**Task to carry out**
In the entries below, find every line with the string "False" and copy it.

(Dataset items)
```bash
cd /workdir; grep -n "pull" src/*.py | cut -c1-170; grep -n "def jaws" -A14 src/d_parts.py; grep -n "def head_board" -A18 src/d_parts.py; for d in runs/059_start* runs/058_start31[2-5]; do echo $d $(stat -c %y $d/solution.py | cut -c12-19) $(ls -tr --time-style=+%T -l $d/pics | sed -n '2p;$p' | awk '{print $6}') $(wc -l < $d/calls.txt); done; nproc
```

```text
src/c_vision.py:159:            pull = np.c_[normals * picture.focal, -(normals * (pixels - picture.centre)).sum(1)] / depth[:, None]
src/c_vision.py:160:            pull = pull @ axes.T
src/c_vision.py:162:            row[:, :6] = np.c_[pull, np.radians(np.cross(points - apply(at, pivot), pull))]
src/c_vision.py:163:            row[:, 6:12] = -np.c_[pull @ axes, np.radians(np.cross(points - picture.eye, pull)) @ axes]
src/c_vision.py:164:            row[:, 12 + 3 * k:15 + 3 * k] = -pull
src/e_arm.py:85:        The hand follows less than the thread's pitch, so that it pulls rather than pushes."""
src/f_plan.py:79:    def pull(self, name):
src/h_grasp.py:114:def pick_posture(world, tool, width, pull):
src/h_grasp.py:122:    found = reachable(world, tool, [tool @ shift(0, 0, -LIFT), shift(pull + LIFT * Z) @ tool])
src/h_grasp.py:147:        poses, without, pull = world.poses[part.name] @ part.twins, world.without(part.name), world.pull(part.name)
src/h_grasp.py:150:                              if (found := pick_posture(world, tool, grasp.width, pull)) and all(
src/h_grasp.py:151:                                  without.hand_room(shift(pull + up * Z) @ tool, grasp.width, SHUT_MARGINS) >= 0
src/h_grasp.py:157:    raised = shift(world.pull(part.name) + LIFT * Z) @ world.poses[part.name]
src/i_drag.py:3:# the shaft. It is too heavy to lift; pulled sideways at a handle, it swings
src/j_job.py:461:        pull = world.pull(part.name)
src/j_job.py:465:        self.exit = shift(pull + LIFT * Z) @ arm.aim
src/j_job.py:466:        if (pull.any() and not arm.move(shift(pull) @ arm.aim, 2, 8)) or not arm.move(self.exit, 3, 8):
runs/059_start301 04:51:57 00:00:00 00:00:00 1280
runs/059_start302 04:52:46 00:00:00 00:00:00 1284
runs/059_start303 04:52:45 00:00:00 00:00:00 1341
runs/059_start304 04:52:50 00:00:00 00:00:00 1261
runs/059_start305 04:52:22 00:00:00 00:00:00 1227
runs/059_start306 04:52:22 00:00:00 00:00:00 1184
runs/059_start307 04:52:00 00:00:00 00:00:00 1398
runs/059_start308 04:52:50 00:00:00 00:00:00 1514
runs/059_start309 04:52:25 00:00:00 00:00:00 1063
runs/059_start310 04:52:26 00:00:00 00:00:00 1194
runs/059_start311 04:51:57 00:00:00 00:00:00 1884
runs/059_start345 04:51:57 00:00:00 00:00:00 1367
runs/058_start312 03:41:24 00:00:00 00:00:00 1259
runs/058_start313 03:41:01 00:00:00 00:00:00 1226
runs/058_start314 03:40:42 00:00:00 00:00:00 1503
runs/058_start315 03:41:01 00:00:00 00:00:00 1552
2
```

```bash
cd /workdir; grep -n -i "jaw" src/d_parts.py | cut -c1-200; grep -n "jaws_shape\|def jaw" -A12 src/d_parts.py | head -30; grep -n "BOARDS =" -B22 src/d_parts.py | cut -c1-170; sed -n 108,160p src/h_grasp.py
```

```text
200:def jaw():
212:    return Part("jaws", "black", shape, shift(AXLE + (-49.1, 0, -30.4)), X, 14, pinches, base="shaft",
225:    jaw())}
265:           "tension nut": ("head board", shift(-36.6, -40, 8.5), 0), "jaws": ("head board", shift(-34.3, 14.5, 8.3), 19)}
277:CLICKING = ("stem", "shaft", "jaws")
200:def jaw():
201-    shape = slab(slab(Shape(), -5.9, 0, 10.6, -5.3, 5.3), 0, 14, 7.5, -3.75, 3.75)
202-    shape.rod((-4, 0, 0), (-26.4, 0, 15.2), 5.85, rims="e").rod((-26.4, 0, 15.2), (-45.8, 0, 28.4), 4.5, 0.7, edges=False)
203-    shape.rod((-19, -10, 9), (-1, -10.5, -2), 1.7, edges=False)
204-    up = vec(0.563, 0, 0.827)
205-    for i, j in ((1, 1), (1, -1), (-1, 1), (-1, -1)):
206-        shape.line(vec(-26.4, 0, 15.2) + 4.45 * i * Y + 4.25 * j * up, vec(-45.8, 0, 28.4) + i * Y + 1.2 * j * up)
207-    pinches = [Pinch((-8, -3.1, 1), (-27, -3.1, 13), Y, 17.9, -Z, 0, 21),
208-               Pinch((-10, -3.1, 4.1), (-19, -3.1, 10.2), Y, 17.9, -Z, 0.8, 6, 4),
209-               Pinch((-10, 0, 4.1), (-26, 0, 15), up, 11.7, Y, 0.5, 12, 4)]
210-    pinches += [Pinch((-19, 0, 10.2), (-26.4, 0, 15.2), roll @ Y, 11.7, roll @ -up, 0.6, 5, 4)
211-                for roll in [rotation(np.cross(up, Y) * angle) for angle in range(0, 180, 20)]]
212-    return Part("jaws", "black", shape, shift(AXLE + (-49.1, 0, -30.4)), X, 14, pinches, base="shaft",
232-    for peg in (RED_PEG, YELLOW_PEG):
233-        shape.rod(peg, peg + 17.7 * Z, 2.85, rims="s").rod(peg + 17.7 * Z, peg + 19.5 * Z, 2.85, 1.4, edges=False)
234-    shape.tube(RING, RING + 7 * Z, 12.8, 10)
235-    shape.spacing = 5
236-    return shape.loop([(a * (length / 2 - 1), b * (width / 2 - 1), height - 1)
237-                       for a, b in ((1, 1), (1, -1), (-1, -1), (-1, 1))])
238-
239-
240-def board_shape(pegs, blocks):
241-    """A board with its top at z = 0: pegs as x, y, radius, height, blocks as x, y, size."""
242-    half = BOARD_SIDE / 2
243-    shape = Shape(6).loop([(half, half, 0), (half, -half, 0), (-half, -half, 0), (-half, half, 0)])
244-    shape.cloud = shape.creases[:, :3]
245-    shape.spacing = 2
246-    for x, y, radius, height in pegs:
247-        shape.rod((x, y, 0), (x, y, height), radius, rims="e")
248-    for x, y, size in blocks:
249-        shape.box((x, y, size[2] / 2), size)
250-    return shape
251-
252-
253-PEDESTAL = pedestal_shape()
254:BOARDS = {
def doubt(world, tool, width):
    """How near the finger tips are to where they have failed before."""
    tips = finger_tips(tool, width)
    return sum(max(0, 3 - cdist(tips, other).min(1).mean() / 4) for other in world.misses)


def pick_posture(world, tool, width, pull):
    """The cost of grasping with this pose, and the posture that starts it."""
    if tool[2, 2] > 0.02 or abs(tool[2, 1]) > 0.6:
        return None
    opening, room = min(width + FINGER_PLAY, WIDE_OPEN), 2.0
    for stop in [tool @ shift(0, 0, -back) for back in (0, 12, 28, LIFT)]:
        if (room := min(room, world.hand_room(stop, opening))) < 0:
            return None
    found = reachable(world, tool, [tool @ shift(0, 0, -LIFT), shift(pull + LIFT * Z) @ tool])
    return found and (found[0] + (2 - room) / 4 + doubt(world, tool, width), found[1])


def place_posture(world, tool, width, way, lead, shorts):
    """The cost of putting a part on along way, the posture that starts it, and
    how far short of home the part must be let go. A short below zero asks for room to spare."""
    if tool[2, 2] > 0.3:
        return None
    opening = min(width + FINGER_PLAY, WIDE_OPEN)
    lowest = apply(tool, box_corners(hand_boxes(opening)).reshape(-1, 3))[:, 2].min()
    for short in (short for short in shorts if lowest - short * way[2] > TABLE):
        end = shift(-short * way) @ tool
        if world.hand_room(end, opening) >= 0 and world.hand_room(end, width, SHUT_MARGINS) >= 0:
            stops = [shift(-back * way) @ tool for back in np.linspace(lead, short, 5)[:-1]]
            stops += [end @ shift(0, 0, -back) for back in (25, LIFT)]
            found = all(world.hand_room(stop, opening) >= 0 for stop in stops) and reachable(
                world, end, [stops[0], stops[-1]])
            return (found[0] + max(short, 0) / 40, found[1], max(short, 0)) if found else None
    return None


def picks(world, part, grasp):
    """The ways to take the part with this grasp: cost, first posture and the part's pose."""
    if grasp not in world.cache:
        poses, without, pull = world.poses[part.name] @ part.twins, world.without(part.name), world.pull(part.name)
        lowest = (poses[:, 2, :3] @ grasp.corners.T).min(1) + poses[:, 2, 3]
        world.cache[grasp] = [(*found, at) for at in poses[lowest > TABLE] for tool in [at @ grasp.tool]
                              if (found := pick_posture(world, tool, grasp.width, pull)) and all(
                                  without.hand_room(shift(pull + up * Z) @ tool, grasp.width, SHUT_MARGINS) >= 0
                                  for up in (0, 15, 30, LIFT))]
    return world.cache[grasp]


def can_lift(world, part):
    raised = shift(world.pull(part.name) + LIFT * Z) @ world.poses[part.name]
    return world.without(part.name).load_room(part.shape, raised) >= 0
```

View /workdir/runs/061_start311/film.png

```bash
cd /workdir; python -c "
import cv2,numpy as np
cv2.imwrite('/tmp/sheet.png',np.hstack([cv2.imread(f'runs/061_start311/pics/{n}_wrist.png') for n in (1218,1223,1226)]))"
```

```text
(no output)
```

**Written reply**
202-    shape.rod((-4, 0, 0), (-26.4, 0, 15.2), 5.85, rims="e").rod((-26.4, 0, 15.2), (-45.8, 0, 28.4), 4.5, 0.7, edges=False)
203-    shape.rod((-19, -10, 9), (-1, -10.5, -2), 1.7, edges=False)
233-        shape.rod(peg, peg + 17.7 * Z, 2.85, rims="s").rod(peg + 17.7 * Z, peg + 19.5 * Z, 2.85, 1.4, edges=False)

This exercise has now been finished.